Iran undoubtedly pulled off a diplomatic coup with its announcement yesterday of a deal with Brazil and Turkey to store its low grade uranium. It is very hard for even the most ardent warmonger to claim that Iran is enriching uranium to make nuclear weapons, when that same uranium is in storage in Turkey.

http://www.guardian.co.uk/world/julian-borger-global-security-blog/2010/may/17/iran-brazil-turkey-nuclear1

But perhaps the most significant fact yesterday is one that does not bode well for Iran in the long term. It is that plainly the Russians were caught on the hop and struggling for a response. Russia has been Iran’s most powerful diplomatic protector, but in recent months the Obama diplomatic offensive to win Russia over on Iran appeared to have made dramatic headway. That the Iranians had not kept the Russians informed on the Brazil Turkey deal was a mistake – and led to eventual remarks by Medvedev that were not welcoming, and appeared graduated to the US response. Iran cannot afford to lose Russian support in the long term.

Under this deal, Iran is swapping some of its low grade for 20% uranium, and putting the balance in storage. In effect the whole lot goes to Turkey. It is worth noting that, according to the IAEA, all of Iran’s uranium is verified and accounted for. None has gone AWOL. This deal would leave Iran with nothing to make a nuclear bomb with. It is also worth noting – a point the western media never cover – that Iran has a perfectly legitimate requirement for 20% uranium. It has a reactor donated by the United States which produces medical isotopes and which runs on 20% uranium.
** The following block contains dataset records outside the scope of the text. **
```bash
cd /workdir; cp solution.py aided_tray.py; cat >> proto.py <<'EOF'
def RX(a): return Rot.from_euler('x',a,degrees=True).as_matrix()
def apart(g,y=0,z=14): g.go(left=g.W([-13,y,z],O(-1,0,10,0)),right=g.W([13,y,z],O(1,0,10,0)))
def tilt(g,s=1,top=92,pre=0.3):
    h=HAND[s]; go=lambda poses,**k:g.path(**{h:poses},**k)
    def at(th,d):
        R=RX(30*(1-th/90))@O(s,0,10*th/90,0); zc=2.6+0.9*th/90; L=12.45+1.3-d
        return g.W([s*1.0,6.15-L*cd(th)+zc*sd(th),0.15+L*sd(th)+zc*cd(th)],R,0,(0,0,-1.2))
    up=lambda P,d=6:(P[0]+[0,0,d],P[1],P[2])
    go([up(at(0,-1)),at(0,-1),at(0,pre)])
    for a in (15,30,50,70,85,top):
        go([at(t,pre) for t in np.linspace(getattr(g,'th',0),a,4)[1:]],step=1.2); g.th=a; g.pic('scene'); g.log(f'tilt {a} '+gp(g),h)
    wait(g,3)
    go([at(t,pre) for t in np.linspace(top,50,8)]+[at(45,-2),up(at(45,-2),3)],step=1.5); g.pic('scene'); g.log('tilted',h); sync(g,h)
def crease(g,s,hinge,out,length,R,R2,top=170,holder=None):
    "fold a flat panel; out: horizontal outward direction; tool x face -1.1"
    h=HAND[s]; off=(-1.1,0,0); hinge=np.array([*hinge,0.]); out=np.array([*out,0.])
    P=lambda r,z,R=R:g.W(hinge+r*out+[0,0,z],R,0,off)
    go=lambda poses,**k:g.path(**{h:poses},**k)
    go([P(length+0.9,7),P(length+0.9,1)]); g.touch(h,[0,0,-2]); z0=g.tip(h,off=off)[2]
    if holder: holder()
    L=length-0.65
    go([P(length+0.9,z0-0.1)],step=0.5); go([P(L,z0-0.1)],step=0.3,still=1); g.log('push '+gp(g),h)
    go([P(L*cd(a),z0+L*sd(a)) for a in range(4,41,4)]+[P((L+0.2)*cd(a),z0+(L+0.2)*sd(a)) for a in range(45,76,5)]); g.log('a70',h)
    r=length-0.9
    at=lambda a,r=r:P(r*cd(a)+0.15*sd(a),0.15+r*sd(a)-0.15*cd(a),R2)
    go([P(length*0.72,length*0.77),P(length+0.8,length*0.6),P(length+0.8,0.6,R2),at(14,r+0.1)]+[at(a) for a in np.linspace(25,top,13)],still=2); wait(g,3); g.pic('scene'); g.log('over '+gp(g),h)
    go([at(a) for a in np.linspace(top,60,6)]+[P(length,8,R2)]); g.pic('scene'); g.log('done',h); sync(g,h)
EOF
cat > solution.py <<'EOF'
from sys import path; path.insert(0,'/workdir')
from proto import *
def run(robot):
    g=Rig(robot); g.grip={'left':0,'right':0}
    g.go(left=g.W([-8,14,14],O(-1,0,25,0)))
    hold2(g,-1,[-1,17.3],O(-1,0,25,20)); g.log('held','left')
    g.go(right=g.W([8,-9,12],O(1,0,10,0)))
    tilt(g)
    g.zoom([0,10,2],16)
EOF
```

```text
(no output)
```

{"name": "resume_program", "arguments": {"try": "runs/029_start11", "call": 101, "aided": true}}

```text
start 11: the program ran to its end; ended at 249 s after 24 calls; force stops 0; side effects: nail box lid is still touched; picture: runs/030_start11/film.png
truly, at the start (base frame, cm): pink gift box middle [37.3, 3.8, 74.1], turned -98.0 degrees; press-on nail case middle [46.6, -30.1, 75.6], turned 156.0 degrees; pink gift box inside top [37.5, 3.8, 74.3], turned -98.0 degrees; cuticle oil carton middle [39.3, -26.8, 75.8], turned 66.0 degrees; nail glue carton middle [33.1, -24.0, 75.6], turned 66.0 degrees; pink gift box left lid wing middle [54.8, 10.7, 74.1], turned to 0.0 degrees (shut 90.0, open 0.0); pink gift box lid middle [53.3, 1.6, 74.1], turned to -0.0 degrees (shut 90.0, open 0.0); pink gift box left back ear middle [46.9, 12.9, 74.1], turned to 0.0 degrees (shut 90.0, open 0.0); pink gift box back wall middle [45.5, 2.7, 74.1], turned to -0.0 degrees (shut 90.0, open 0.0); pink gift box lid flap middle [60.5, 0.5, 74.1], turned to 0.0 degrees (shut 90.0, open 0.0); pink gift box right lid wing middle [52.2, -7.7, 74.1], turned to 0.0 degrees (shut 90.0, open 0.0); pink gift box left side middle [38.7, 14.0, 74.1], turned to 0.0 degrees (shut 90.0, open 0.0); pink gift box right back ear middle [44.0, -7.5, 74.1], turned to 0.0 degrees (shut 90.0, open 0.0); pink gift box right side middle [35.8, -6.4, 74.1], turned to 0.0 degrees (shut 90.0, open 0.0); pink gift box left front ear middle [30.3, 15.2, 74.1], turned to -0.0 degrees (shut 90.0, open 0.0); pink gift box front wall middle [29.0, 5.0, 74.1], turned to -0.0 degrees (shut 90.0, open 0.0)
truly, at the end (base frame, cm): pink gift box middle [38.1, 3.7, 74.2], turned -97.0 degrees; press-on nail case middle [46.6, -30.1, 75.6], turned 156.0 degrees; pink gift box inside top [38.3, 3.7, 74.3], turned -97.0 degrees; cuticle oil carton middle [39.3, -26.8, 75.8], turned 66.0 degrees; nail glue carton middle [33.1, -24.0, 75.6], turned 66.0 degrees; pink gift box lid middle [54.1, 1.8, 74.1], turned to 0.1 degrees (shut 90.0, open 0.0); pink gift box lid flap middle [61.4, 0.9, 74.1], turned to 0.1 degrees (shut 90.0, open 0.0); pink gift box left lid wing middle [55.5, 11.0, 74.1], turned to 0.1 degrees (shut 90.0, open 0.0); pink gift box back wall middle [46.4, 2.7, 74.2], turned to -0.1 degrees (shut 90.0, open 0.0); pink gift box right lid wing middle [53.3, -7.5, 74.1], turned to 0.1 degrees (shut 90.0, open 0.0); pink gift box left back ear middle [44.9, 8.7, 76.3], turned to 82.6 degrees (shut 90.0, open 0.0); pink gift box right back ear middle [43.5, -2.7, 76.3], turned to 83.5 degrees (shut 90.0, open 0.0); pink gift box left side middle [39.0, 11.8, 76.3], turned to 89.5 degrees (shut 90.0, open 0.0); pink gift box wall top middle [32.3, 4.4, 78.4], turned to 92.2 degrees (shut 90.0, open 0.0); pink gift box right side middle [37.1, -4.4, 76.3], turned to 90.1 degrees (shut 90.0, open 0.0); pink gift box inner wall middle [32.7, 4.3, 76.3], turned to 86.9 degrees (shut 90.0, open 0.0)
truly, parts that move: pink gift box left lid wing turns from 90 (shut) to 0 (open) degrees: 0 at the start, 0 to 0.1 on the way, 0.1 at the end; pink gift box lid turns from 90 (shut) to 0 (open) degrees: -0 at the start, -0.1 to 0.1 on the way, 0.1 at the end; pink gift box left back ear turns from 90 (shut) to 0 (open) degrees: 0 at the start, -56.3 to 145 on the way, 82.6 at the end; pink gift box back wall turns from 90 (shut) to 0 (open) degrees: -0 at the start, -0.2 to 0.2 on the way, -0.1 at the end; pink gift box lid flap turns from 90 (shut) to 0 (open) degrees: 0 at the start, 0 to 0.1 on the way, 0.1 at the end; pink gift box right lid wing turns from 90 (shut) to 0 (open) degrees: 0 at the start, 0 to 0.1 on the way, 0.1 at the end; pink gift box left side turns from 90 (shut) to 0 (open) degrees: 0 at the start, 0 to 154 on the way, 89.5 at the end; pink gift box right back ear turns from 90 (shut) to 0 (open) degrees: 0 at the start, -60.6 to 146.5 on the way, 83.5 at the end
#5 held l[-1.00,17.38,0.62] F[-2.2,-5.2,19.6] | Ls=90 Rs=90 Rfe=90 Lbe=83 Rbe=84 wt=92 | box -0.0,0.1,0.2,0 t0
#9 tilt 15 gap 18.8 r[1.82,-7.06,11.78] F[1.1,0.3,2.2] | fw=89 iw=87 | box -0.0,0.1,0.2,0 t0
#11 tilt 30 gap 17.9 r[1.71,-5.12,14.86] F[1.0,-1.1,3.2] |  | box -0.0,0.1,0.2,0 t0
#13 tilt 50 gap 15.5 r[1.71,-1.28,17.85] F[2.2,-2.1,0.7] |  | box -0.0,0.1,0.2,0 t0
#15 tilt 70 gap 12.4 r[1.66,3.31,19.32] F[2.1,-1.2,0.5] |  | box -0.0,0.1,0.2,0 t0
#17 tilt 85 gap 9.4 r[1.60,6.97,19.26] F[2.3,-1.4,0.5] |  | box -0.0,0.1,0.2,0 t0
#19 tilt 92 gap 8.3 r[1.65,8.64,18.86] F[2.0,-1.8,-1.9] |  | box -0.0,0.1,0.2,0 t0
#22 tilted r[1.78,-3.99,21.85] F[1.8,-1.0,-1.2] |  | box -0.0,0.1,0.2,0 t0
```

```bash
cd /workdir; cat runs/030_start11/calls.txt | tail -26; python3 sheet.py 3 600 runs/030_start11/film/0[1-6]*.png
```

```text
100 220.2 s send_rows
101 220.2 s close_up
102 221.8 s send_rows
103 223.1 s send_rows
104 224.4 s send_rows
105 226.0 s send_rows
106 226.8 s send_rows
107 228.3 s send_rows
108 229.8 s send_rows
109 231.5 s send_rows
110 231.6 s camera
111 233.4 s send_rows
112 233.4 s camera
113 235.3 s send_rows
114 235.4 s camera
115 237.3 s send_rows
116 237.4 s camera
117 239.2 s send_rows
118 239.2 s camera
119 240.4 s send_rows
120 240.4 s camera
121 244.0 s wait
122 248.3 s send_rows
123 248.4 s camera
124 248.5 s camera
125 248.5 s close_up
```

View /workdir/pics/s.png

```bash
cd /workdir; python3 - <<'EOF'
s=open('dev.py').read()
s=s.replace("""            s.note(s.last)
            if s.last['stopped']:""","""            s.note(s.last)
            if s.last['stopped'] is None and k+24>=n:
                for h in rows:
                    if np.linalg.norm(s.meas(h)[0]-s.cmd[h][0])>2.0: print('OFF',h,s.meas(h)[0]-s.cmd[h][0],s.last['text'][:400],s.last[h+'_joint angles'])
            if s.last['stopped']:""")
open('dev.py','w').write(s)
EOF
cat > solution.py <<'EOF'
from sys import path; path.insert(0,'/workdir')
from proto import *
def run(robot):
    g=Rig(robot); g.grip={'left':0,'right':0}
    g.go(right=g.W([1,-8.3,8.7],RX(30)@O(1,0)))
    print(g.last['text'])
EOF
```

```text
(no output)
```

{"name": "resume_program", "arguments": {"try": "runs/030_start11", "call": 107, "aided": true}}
I should stress that I have no time at all for the murderous group of theocratic nutters who constitute the Iranian regime. For their own warped reasons, it suits them to heighten international tension around speculation that they may wish to produce a nuclear weapon. They are anything but straightforward, and anyone who believes that the welfare of the Iranian people is the primary concern of Iran’s governing elite is quite wrong.

But there is no indication that Iran has the ability for years to produce a nuclear weapon, and this arrangement makes that ever more plain. If any nation has a genune concern that Iran is seeking to develop a nuclear weapon, this agreement to remove almost the entire stock of uranium from Iran can only be welcomed.

The failure to welcome this step by US and UK governments indicates that their actual agenda does not relate to Iran’s nuclear programme at all. And I still wait for a British minister to say something about Israel’s very real and very large stockpile of nuclear weapons.